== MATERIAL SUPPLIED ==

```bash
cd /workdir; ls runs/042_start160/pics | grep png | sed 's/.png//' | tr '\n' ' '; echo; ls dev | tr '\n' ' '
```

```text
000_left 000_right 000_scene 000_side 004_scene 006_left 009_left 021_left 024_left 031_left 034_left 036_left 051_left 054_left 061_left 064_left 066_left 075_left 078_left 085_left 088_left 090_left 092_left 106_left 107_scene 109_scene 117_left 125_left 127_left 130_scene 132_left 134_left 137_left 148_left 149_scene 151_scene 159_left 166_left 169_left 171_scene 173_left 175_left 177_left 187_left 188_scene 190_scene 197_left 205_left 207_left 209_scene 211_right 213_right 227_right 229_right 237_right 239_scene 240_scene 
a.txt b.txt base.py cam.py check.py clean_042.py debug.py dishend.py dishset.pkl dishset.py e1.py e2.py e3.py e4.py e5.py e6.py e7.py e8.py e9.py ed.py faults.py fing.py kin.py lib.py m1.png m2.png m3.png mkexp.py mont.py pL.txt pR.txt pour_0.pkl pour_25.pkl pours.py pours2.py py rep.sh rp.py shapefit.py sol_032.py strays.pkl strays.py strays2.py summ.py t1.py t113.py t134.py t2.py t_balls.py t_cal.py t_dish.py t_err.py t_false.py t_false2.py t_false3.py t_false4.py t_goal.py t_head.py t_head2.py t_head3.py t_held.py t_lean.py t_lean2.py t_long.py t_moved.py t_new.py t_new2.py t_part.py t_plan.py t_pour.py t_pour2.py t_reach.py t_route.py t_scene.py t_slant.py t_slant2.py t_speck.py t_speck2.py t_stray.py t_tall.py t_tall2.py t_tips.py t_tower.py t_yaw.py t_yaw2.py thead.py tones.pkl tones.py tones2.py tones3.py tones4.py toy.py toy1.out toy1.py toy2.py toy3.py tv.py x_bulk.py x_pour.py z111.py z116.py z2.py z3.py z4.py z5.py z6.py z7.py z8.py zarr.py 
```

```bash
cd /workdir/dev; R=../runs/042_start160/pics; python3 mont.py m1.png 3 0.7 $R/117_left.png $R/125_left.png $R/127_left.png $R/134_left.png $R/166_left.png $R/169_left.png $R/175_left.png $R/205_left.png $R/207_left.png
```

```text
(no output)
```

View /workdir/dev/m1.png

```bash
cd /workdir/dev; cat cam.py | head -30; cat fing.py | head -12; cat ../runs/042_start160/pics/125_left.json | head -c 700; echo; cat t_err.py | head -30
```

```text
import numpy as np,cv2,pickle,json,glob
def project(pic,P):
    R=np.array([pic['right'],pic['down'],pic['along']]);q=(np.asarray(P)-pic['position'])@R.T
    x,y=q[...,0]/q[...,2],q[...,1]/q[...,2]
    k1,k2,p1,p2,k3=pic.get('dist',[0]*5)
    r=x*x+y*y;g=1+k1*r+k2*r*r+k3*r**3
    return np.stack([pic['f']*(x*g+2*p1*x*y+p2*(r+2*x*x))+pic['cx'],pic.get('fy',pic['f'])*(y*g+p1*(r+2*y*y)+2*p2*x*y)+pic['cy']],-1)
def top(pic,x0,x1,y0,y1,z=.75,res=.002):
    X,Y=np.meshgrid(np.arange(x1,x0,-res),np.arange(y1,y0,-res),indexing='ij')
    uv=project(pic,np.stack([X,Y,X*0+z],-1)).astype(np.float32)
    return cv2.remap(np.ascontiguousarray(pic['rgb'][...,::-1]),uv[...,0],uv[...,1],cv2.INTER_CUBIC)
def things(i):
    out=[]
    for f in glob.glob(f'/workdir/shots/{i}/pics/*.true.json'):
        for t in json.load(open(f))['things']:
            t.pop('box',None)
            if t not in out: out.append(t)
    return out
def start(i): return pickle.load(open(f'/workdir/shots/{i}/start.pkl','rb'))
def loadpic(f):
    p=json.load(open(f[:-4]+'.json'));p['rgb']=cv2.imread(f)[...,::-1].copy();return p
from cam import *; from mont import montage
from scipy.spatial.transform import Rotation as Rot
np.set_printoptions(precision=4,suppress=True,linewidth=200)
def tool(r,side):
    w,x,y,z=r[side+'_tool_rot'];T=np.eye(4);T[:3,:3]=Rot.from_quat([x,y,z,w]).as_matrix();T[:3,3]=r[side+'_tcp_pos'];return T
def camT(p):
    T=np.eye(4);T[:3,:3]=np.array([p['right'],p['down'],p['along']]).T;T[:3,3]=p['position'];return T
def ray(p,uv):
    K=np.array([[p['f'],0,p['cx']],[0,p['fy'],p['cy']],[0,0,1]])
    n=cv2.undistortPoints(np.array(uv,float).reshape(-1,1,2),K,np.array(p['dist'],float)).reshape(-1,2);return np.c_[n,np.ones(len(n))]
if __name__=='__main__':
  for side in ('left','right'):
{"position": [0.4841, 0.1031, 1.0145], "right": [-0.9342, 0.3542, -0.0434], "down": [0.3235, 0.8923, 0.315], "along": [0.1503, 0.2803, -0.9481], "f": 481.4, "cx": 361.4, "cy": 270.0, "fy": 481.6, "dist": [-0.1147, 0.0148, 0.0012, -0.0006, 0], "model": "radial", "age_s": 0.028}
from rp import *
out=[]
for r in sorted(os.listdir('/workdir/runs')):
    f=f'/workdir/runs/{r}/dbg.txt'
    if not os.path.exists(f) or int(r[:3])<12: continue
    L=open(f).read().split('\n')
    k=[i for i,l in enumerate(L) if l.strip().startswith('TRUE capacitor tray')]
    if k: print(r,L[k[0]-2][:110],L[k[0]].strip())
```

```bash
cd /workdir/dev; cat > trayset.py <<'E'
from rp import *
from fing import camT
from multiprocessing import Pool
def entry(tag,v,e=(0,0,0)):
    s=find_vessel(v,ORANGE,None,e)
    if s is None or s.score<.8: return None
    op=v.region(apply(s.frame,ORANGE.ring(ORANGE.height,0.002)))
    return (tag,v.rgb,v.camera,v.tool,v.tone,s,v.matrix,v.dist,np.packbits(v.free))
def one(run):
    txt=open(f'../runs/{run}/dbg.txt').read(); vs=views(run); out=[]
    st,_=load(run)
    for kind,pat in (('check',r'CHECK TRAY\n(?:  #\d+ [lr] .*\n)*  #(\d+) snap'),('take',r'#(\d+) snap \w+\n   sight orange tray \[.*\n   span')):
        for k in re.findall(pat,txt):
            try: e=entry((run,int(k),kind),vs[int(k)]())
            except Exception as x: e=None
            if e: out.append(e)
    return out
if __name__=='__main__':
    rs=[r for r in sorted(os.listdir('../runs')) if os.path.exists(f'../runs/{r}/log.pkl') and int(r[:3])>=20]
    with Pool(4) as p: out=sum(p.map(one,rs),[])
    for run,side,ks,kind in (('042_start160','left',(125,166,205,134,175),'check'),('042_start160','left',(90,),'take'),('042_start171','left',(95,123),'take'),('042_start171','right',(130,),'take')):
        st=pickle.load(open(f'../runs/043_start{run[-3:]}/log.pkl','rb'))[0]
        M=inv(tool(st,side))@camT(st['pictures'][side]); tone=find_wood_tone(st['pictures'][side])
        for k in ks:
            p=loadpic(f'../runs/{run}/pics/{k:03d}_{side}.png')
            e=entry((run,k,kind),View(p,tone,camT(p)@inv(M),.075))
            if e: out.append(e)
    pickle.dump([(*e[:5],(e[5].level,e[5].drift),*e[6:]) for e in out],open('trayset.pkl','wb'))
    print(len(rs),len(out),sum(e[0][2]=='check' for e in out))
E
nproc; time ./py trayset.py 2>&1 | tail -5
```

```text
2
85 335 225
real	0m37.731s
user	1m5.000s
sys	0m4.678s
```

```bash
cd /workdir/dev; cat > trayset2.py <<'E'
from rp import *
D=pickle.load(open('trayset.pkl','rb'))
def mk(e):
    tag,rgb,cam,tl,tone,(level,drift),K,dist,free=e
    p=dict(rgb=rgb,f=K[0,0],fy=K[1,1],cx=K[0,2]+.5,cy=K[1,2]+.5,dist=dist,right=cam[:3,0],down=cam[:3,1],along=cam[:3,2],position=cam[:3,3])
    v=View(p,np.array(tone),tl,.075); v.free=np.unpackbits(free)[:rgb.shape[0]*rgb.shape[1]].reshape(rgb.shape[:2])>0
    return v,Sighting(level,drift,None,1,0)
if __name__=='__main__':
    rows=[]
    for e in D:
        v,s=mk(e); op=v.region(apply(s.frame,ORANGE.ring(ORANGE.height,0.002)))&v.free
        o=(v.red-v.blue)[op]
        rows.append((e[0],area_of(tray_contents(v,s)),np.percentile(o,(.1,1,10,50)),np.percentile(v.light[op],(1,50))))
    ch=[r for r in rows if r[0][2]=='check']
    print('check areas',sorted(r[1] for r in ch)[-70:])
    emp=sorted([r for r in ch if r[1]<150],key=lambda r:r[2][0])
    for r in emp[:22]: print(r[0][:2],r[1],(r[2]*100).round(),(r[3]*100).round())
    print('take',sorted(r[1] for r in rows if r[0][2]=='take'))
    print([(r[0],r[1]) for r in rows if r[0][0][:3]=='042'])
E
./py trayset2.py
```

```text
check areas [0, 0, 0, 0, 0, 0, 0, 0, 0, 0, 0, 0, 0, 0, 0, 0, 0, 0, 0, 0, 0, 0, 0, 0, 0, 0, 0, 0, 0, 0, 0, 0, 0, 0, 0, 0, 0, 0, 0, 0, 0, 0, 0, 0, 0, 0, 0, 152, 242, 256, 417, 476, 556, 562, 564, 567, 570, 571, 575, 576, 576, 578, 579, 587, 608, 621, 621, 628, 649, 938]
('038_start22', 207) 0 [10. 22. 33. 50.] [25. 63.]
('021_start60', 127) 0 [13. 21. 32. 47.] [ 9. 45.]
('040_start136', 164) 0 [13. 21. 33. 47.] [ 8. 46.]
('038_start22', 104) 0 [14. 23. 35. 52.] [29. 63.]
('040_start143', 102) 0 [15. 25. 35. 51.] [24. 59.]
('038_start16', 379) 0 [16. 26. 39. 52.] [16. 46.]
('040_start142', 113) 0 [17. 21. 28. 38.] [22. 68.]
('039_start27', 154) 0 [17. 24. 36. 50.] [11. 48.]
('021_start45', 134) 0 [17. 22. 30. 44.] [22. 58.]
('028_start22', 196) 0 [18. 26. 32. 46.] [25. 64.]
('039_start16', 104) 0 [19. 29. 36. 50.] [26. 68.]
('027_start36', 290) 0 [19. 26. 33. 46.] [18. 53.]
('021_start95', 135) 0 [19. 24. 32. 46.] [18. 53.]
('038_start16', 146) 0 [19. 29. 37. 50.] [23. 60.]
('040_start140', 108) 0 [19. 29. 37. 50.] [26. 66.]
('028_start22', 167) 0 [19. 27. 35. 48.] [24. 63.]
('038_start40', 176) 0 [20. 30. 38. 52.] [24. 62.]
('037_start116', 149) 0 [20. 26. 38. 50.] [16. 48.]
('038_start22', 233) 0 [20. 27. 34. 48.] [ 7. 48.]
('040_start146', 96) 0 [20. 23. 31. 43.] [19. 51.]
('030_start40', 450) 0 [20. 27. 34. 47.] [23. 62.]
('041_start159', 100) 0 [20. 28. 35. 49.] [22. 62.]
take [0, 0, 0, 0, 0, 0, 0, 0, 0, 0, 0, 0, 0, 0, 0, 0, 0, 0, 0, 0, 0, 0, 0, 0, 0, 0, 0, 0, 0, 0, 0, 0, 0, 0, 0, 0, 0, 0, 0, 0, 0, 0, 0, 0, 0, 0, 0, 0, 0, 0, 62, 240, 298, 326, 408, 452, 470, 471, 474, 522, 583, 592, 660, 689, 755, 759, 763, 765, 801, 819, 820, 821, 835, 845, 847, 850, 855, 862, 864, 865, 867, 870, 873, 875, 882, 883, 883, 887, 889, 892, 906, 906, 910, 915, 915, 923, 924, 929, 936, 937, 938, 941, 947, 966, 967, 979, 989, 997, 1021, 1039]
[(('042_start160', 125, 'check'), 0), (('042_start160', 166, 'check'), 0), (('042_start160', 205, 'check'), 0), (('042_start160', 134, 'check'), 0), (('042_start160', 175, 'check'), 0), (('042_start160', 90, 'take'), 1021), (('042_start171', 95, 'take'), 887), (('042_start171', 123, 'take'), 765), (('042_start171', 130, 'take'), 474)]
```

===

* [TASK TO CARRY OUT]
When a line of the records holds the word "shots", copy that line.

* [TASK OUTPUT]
    for f in glob.glob(f'/workdir/shots/{i}/pics/*.true.json'):
def start(i): return pickle.load(open(f'/workdir/shots/{i}/start.pkl','rb'))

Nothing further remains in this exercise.